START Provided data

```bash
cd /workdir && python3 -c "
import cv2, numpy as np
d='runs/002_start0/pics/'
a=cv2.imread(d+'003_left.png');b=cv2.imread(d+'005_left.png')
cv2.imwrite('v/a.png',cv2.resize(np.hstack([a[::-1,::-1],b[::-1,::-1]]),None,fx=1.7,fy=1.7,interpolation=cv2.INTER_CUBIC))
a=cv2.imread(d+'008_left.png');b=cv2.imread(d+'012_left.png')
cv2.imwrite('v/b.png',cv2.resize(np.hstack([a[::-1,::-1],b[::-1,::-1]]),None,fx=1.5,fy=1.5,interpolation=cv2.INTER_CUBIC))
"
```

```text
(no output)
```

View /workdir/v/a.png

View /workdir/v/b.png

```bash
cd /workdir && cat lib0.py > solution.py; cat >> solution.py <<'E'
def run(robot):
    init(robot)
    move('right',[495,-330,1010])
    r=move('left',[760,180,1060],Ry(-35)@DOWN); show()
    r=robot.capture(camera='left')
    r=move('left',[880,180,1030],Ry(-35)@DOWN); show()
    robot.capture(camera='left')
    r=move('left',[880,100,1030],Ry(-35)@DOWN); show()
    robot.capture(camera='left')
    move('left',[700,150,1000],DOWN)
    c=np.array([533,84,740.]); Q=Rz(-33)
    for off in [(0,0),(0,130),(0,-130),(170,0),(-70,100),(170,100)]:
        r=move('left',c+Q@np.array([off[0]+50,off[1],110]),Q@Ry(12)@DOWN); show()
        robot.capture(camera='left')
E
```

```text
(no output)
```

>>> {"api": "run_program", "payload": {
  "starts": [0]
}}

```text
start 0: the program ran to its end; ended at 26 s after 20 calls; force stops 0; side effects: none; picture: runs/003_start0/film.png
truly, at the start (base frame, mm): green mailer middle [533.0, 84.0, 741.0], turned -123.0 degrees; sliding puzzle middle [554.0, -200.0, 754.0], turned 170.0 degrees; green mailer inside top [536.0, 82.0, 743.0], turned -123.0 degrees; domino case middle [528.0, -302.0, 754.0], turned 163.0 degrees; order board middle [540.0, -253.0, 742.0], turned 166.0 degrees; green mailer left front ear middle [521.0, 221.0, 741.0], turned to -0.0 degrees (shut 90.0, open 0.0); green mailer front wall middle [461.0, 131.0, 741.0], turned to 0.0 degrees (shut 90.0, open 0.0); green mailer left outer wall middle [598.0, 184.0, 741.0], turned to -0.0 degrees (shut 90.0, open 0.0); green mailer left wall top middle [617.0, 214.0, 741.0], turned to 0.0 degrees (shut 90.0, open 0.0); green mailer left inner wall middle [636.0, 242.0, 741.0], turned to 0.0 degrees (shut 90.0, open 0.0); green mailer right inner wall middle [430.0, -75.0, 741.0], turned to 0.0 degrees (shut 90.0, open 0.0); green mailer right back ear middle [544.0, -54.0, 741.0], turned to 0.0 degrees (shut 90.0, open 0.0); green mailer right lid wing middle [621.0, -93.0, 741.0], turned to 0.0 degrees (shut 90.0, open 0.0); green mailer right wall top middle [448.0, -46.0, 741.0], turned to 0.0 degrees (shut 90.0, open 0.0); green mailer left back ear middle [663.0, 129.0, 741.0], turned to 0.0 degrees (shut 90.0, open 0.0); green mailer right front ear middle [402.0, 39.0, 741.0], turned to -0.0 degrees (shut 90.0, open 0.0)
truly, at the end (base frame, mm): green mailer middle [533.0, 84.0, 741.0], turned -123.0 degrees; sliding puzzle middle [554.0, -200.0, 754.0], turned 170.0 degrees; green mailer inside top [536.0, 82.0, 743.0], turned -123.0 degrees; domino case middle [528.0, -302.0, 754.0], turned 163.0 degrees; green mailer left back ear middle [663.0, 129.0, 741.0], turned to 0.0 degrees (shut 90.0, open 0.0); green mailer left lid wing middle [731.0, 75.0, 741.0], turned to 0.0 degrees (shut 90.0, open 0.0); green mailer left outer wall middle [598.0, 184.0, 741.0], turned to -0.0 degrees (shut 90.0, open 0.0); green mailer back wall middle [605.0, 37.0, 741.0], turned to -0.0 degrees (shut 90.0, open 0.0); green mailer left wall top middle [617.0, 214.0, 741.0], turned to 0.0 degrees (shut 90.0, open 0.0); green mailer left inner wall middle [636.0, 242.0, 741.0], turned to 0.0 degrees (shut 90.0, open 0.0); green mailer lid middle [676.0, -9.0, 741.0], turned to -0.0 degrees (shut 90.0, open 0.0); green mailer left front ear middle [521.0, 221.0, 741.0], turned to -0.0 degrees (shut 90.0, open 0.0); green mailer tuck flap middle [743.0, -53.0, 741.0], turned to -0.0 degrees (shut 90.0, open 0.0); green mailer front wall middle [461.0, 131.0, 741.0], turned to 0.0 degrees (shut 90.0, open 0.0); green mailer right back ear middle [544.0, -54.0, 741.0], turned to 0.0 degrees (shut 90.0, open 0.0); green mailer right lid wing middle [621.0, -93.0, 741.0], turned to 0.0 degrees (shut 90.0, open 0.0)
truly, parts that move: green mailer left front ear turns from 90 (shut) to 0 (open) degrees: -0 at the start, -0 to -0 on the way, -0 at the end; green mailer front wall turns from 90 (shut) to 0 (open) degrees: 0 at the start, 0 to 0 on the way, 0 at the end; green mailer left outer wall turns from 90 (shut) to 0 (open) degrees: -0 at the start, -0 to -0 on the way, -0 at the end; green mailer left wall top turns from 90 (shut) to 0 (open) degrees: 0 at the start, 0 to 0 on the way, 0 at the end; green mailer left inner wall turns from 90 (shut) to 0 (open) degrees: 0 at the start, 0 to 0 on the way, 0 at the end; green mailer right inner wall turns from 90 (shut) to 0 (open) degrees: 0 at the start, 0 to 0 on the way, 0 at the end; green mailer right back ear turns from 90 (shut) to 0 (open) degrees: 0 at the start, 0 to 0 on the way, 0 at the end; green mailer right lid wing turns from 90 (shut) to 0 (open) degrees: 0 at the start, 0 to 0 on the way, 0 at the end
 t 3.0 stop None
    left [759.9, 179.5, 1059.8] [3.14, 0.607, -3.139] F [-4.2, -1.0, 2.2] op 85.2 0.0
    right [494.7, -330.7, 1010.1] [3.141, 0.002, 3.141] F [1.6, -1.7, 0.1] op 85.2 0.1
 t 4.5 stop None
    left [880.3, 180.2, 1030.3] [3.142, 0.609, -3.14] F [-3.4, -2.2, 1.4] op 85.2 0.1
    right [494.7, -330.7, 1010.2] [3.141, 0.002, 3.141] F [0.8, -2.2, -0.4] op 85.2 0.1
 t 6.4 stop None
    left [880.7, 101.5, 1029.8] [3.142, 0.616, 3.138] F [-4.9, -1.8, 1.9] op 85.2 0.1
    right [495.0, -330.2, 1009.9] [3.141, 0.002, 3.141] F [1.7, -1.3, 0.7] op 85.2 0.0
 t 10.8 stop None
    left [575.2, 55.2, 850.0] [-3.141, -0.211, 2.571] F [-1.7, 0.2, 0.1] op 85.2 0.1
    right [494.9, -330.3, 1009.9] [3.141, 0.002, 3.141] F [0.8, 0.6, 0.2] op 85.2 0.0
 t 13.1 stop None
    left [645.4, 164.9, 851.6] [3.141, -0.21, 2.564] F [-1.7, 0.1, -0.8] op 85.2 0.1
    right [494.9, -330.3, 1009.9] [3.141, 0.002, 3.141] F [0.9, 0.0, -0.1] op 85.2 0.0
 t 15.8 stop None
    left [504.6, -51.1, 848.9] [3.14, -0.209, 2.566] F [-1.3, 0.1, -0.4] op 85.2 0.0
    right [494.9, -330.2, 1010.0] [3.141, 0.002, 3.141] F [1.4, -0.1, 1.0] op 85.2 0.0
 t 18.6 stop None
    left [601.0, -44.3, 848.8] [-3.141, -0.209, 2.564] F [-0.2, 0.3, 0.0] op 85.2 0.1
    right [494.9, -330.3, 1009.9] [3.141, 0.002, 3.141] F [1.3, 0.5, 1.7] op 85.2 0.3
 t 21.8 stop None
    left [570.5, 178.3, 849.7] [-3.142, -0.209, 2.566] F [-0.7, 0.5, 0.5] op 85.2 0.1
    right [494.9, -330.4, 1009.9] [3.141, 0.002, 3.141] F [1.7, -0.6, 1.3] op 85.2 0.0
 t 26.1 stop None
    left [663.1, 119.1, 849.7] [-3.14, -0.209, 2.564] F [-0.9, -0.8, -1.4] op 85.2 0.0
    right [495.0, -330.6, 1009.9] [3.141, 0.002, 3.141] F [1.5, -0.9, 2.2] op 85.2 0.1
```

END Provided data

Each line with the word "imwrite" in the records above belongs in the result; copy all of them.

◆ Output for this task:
cv2.imwrite('v/a.png',cv2.resize(np.hstack([a[::-1,::-1],b[::-1,::-1]]),None,fx=1.7,fy=1.7,interpolation=cv2.INTER_CUBIC))
cv2.imwrite('v/b.png',cv2.resize(np.hstack([a[::-1,::-1],b[::-1,::-1]]),None,fx=1.5,fy=1.5,interpolation=cv2.INTER_CUBIC))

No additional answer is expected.